Но не прошло и нескольких дней, как на профессора Юрьева было совершено варварское покушение: его чуть не убили у дверей собственной квартиры. Как и любой настоящий преподаватель, Александр Иванович часто шел навстречу просьбам студентов, которые по каким-то причинам не смогли прийти к нему на кафедру, но должны были сдать реферат или курсовую работу - в таких случаях он принимал их у себя дома. Об этом на факультете все знали, и кто-то решил воспользоваться профессорской добротой. В то злополучное январское утро в квартире раздался звонок; взглянув в глазок, Юрьев увидел миловидную девушку. Добродушный хозяин смело открыл дверь, но вместо студентки перед ним оказался мужчина крепкого телосложения в маске, который плеснул в лицо Юрьева серную кислоту из банки. Если бы дверь открывалась не внутрь (часть кислоты попала на дверь), Александр Иванович вряд ли остался бы в живых. Отлетев от двери, кислота попала в лицо и самого преступника, который отшатнулся и затем выстрелил в упавшего Юрьева. После чего убежал. К счастью, он промахнулся, и профессор, бросившись в ванную, начал лихорадочно обмывать лицо и шею - места основного поражения холодной водой. Кожа тем временем быстро краснела и начала отслаиваться, а боль становилась все невыносимее. Вскоре приехали "скорая" и милиция, вызванные по телефону женой.
Только спустя два дня мне разрешили навестить профессора Юрьева в Военно-медицинской академии.
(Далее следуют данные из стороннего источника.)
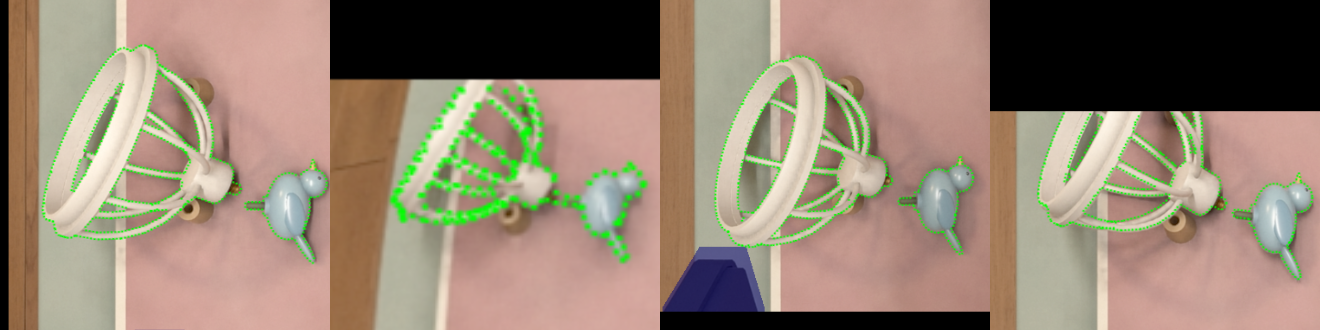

Войдя в палату, я едва не закричал, настолько чудовищным было зрелище. Впервые в жизни я видел такое. Вся его голова и шея были плотно забинтованы, на бинтах выступали пятна крови и мазей - одним словом, это была какая-то кукла, выдающая живого человека только благодаря незабинтованным рту и одному глазу. Он находился на искусственном питании и в окружении капельниц. Когда я подошел к кровати, у меня перехватило дыхание. Мягко взяв его руку, я переборол волнение и сказал, что готов сделать все необходимое для его излечения, а также пообещал, что преступники будут обязательно найдены.